Ему было 20 лет, когда Германия и СССР разорвали Польшу, как волчья стая. Причем Германия уже начала исполнять окончательное решение «еврейского вопроса». Польша занимала в нем центральное место – как страна с многочисленным еврейским населением и предназначенная стать территорией индустриализованного истребления его. Он попал в гетто, в 1942 году вступил в Еврейскую боевую организацию, в 43-м участвовал в восстании и, когда руководителя убили, заступил на его место. И вот все это кончилось, вернулось мирное время, а то, что было тогда, ушло из реальности. Но не как вообще уходит прошлое, в небытие, что для участника само по себе невыносимо, а в кино. В имитацию. И в вымысел. И в безлюдье – заменив людей двигающимися тенями. То есть даже сказать «это имитация» или «было не так» некому. Он стрелял, в него стреляли, у него на глазах убивали близкого товарища, близкий товарищ умирал у него на руках. Этого больше нет, отнято. Навсегда. Есть нью-йоркская гостиная, уютный диван, бутылки хорошего виски, вина, приятные неглупые собеседники, расположенные к нему, почитающие его. Он может вызвать из памяти детство, свою юную компанию, свой кабинет в отделении сердечно-сосудистых заболеваний, церемонию награждения его орденом, почетной университетской степенью. Но того, что было между 1939-м и 1945-м, нет. Иногда он что-то рассказывает, но видит, что не так, его не понимают. Станешь недовольным.
Примо Леви (1919–1987)
От частого повторения слова содержание его блекнет, вытирается. Особенно если чередовать его употребление, произносить то кстати, то некстати. «Зло, зло», – жужжим мы, как мухи, и понемногу смысл зла улетучивается из него, оно в самом деле сдувается до зла приставания мух в жаркий день. А ведь как оно невероятно, немыслимо, бесконечно, изощренно! Особенно когда его несет не безликая стихия и не болезни собственных души и тела, а такая же, как ты, но другая особь человеческого рода. До каких степеней унижения, боли, измывательств над тобой и над твоими близкими у тебя на глазах может доходить ее убогая фантазия, каким непредставимым пыткам подвергать. Зверство твоего брата от общих праматери и праотца.

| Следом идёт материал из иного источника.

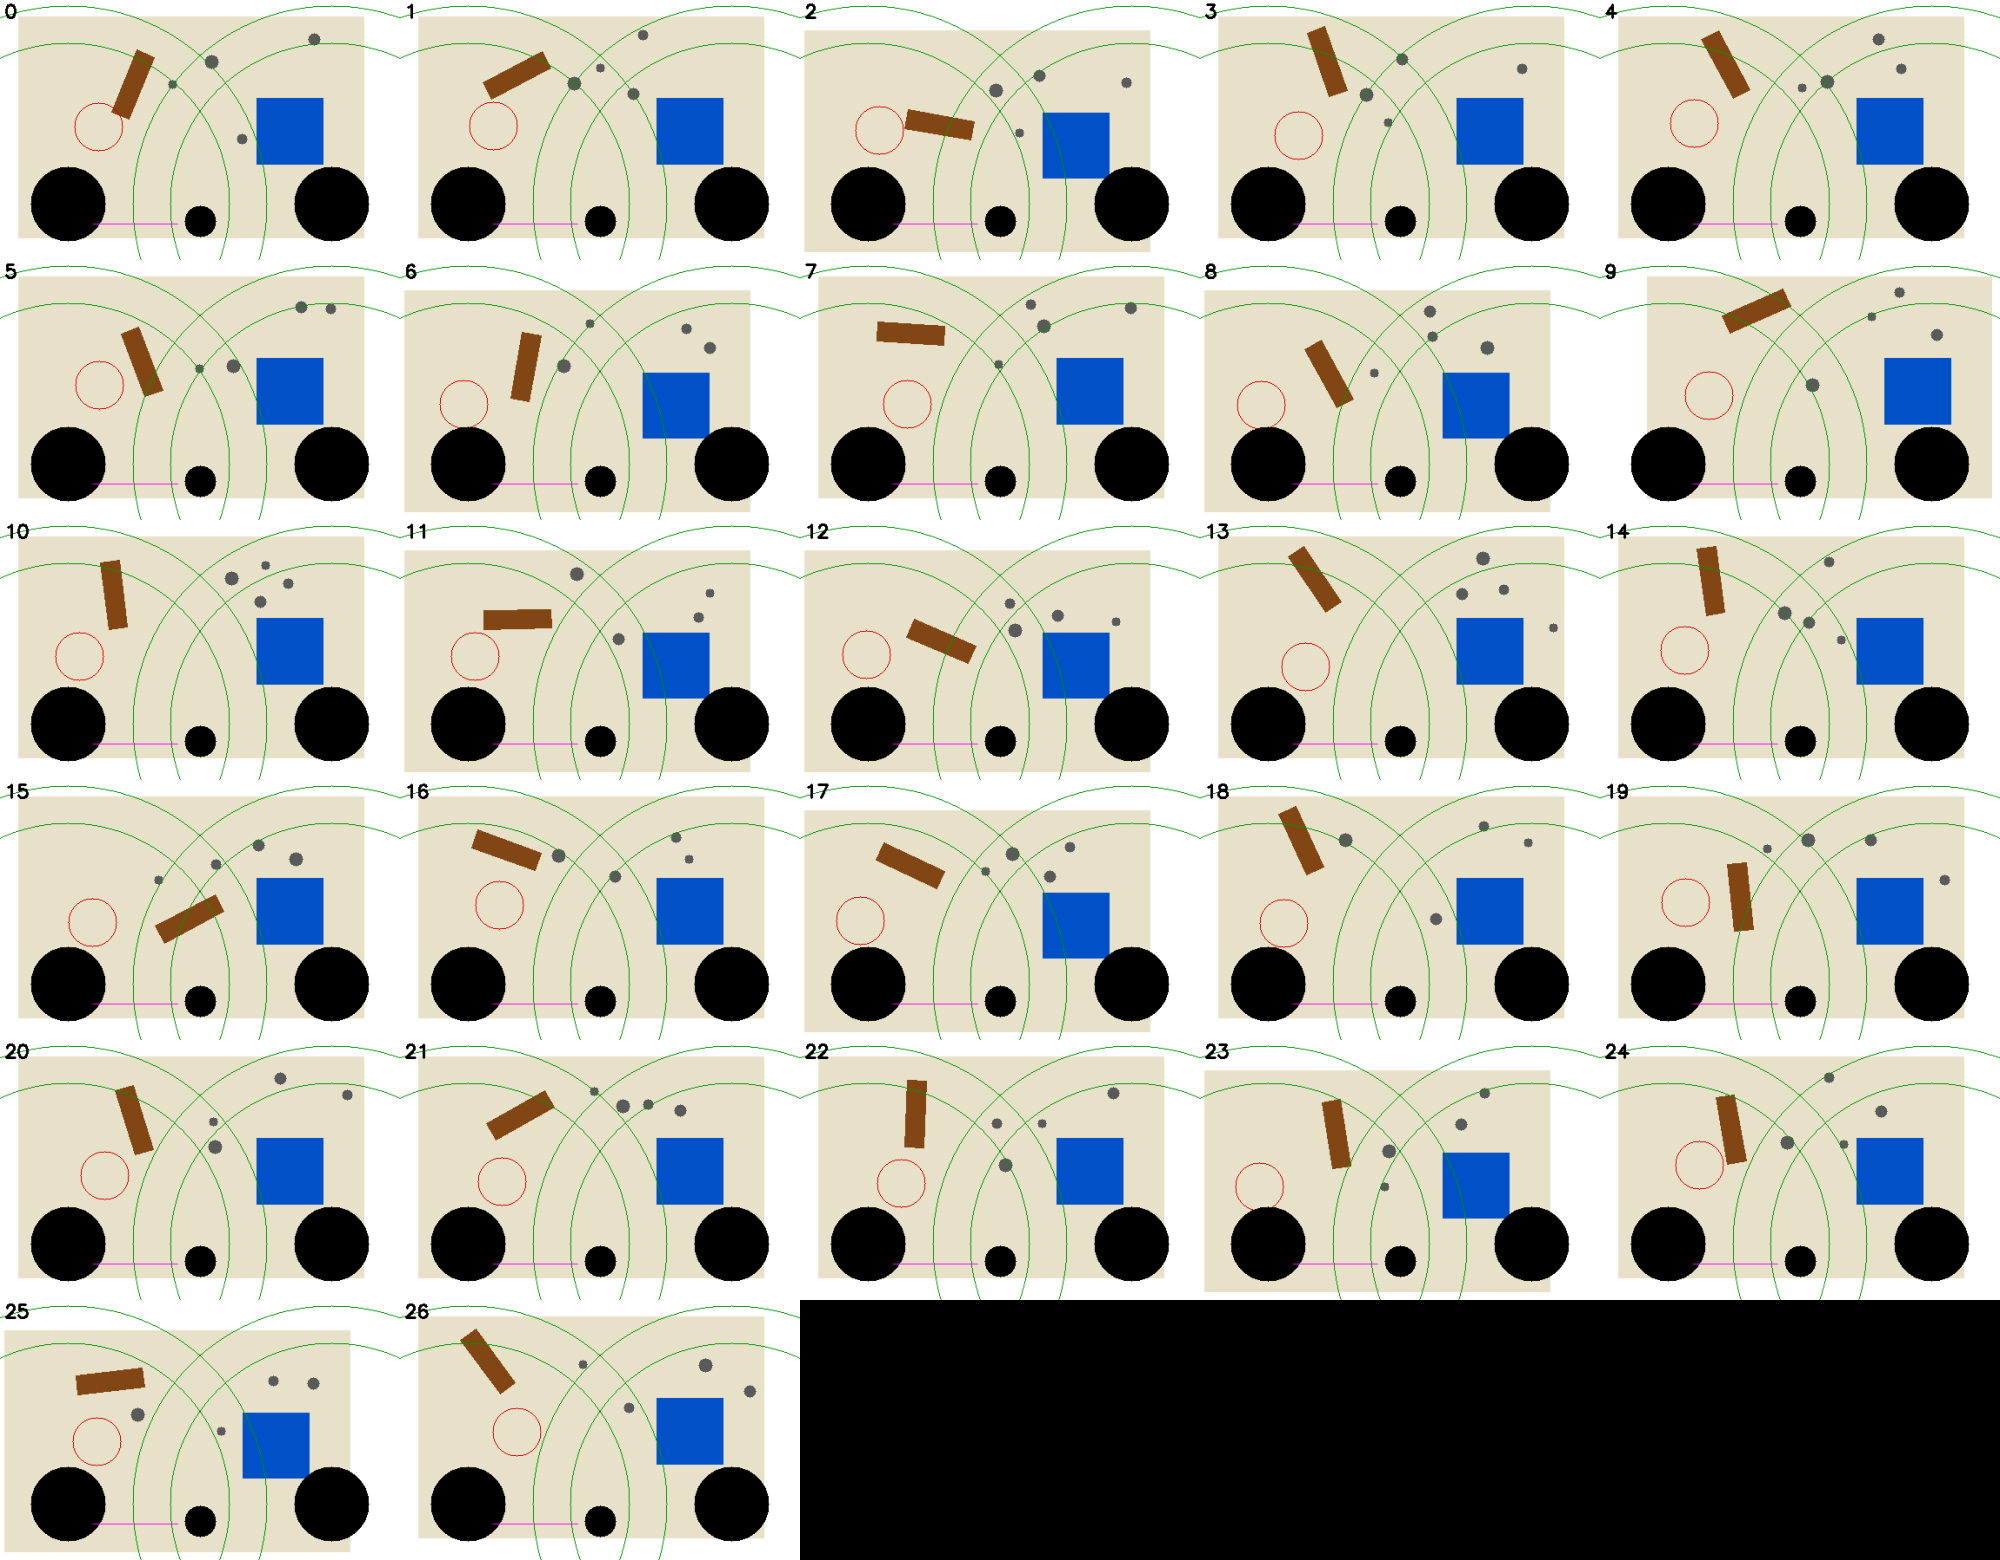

А когда притом оно поставлено на государственную ногу! Когда оно осуществляется не в случайном чулане, куда тебя затолкнул уличный грабитель, не в вонючем зиндане похитителя, а в пусть казенных на вид, но специально отстроенных барачных корпусах, да в недалеком соседстве от герметических газовых камер и печей кремирования, куда позвозят автобусы «мерседес». Тогда твое сознание протестует против того, что зло опрокидывается на тебя безымянным, но не безликим старостой, дежурным, охранником, принципиально ничем не отличающимся от твоего двойника, – такое безмерное, таким ничтожным! Нет, говоришь ты себе, это лишь разновидность, лишь часть того великого, заложенного в основании мира Зла, которое управляет им.
В конце концов тебя выпускают (непостижимо, но так!) из концлагеря, этого конкретного, ты возвращаешься домой. Живешь в нем 42 года, благополучно. За одним минусом: твой дом стоит на земле мира. Акула, носорог и рысь, на которых зиждется мир, никуда не девались. Ты поднимаешься на верхний этаж к своей квартире и прыгаешь в лестничный пролет.